The engineering implication. Don’t build a parallel AI-specific compliance stack. The supervisory infrastructure that produces evidence for human trader oversight (access controls, structured logs of agent actions, escalation paths, periodic supervisory review) is the same infrastructure that produces evidence for AI agent oversight — what changes is the schema of the events it ingests, not the architecture. The build is “make sure your existing 3110/3120 evidence pipeline accepts AI-agent events alongside human-trader events,” not “stand up a new AI compliance platform.” This is the same posture the prudential agencies took on 17 April 2026 with the SR 11-7 carve-out, six weeks earlier.

The pattern these share

All five misconceptions point in the same direction: build a heavier compliance architecture than the regulation actually requires, and inherit obligations that don’t apply. Each misconception costs engineering time, vendor budget, and — most expensively — slows down the AI deployments the firm could otherwise be shipping.
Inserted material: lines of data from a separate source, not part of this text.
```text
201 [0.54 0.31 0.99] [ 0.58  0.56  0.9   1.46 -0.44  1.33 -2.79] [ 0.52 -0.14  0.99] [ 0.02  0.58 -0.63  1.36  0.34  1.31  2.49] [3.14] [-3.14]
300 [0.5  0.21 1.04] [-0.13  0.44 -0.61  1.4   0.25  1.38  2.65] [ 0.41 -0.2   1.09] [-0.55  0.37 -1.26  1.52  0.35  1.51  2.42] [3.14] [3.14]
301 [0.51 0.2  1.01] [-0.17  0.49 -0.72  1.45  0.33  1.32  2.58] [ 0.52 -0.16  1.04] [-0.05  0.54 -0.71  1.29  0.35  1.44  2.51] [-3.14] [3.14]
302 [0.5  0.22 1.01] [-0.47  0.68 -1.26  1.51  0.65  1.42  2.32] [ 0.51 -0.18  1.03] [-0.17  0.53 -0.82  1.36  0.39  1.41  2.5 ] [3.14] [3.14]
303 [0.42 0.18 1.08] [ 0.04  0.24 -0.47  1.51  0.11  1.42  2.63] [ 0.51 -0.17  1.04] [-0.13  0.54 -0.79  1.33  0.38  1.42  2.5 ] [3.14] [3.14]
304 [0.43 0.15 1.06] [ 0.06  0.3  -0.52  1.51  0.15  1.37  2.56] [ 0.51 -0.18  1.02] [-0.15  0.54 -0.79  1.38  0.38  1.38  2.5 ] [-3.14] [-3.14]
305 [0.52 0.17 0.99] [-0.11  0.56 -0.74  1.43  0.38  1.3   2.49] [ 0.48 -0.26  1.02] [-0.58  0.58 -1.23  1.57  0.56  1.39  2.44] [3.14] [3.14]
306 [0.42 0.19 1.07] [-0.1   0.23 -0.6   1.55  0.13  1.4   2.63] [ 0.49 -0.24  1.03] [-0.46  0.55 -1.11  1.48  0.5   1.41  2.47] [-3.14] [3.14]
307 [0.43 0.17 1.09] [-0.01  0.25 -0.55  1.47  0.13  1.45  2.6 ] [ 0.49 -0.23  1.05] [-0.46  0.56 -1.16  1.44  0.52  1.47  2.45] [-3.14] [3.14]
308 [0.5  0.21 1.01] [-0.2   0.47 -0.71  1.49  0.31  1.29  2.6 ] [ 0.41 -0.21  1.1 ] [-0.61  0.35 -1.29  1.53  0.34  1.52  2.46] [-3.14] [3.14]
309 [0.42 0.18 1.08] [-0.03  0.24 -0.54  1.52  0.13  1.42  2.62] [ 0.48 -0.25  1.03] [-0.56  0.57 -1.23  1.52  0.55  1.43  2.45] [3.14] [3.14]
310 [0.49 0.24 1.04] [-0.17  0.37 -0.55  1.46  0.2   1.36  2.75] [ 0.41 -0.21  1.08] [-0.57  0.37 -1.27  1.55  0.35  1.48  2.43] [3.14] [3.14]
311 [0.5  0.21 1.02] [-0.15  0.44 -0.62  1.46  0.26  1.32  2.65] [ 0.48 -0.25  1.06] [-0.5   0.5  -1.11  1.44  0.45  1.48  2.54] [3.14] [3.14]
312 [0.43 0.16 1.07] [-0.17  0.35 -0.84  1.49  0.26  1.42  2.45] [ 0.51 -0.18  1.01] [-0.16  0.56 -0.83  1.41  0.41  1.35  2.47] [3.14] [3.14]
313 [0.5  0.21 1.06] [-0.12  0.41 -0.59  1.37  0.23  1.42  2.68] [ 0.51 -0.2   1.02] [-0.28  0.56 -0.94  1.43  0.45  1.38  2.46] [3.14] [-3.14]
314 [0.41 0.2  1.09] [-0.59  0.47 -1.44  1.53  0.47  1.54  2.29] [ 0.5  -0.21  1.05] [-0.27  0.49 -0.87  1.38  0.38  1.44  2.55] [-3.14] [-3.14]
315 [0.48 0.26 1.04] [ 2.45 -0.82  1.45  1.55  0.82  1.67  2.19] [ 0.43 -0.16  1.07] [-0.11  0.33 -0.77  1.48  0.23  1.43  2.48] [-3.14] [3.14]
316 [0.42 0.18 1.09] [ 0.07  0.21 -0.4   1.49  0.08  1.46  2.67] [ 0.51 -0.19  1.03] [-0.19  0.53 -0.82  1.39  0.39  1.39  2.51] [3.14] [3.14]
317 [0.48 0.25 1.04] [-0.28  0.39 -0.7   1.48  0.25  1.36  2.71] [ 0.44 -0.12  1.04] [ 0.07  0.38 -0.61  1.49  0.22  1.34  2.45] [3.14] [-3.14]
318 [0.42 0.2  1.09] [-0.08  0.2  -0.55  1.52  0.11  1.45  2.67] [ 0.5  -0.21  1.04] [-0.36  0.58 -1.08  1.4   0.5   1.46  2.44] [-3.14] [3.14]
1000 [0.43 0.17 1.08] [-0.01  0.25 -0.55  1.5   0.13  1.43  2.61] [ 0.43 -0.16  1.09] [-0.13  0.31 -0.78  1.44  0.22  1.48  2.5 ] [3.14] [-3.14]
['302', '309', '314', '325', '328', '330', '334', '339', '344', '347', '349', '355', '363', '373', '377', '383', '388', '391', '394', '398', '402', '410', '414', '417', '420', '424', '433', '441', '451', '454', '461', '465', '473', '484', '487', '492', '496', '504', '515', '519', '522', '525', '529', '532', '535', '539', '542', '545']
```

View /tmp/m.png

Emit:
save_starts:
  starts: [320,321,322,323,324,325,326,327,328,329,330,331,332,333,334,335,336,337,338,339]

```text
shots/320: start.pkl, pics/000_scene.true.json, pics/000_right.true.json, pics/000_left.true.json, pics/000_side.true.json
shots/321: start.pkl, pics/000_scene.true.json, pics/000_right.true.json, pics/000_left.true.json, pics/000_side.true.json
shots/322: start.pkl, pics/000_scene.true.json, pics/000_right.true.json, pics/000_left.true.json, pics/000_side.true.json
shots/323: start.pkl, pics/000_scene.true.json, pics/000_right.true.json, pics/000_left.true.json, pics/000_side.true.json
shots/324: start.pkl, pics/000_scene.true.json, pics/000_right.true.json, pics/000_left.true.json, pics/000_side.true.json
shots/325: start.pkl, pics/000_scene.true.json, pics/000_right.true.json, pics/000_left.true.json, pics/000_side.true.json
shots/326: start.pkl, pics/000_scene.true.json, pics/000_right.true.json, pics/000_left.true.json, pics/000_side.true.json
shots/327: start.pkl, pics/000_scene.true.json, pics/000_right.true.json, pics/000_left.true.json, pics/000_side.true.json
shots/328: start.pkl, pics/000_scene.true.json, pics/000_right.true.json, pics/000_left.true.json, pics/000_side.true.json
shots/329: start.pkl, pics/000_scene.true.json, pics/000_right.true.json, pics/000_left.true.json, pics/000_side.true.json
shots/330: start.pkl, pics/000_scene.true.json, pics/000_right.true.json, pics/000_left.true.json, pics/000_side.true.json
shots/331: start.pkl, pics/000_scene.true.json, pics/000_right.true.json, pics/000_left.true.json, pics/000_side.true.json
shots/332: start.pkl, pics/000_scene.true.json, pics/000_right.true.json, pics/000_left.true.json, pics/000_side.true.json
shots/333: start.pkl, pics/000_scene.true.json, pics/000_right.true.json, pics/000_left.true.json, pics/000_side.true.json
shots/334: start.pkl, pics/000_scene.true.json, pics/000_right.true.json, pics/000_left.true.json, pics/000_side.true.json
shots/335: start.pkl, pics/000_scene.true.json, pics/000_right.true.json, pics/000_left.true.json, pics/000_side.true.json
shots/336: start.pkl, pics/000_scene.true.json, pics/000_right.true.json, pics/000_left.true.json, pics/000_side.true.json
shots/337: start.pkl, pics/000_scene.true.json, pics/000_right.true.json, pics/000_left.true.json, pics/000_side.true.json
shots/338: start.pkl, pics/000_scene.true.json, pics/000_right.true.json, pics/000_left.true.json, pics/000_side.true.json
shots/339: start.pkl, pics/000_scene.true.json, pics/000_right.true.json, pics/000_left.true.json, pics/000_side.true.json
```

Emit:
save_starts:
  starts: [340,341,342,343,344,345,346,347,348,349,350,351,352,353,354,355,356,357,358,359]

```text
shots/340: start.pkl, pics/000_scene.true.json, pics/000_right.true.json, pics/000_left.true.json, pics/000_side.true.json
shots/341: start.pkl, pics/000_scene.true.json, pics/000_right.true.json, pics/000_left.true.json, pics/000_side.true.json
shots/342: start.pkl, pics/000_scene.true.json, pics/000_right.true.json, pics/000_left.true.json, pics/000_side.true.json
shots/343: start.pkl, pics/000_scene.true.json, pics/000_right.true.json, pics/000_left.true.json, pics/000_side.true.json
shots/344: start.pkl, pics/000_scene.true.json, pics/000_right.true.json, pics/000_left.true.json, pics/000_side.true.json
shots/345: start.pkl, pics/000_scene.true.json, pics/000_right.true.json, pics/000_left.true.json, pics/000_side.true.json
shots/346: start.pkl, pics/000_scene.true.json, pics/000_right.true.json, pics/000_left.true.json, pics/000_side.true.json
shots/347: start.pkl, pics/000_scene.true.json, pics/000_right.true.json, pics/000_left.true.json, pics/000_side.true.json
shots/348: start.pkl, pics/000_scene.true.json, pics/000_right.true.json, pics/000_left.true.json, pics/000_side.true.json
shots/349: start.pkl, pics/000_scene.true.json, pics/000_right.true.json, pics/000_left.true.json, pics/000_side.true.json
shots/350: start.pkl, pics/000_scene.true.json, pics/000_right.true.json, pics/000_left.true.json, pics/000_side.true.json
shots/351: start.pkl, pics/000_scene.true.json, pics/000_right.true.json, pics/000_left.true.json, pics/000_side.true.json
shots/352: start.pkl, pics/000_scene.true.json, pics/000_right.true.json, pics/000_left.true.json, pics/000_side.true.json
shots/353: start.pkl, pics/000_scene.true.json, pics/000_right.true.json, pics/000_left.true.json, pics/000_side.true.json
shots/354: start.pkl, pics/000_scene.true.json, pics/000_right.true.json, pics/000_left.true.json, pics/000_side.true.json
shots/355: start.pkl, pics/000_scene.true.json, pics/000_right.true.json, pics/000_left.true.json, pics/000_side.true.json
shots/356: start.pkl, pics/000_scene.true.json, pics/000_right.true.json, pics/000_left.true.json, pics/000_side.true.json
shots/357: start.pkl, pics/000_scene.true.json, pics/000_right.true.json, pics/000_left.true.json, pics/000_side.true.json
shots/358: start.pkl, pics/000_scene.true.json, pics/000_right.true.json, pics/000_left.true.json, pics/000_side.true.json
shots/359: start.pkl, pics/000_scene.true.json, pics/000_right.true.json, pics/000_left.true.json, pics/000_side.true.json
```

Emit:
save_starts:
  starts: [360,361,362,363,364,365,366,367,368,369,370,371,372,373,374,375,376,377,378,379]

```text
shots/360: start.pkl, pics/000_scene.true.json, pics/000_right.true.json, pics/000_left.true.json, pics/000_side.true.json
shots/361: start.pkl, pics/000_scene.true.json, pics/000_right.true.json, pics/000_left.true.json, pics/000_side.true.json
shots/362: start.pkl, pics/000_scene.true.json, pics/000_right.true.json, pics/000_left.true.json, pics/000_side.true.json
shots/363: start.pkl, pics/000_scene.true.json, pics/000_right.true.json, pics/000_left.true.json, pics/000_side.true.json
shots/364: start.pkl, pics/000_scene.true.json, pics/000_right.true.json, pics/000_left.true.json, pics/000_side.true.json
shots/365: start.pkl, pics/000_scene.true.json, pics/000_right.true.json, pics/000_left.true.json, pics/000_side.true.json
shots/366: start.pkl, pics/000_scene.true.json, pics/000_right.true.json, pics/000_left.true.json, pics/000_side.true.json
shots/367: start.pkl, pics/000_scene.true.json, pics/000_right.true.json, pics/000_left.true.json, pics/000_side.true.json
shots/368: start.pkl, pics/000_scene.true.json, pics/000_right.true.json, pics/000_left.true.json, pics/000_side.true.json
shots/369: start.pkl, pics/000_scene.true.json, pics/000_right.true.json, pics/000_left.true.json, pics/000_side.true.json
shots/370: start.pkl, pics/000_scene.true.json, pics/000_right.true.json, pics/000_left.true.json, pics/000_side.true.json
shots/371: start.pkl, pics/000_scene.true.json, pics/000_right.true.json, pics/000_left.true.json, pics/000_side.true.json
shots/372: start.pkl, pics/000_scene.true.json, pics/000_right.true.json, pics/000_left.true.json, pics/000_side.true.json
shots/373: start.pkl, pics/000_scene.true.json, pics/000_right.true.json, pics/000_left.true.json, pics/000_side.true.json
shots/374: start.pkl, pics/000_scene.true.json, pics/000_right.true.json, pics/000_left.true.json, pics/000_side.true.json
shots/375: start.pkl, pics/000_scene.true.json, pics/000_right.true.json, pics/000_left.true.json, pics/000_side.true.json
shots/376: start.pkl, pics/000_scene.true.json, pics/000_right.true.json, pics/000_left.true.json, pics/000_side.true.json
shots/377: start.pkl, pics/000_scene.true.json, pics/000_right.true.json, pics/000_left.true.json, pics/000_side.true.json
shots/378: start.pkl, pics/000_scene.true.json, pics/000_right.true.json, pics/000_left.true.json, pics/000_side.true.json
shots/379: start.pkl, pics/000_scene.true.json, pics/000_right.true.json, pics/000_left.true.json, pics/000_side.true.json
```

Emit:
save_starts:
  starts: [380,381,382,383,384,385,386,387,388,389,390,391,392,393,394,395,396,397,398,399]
The regulator-side of this is convergent across jurisdictions. The Commission’s GPAI guidelines, the EBA factsheet, the FCA’s “no new rules” line on AI Live Testing, the SR 11-7 rewrite, and FINRA’s AROR all read as variations of the same posture: principles-based supervision applied to AI systems through existing rules, with regulators publishing examples of practice rather than issuing new mandates.

The build-side answer is symmetric. The architecture you actually need is the one that produces the evidence supervisors will ask for — provenance, traces, model inventory, vendor metadata, drift signals, human-oversight artefacts — across whichever combination of jurisdictions you operate in. One evidence architecture, multiple regulatory surfaces. The lighter compliance stack is the one that maps to the rules that actually apply.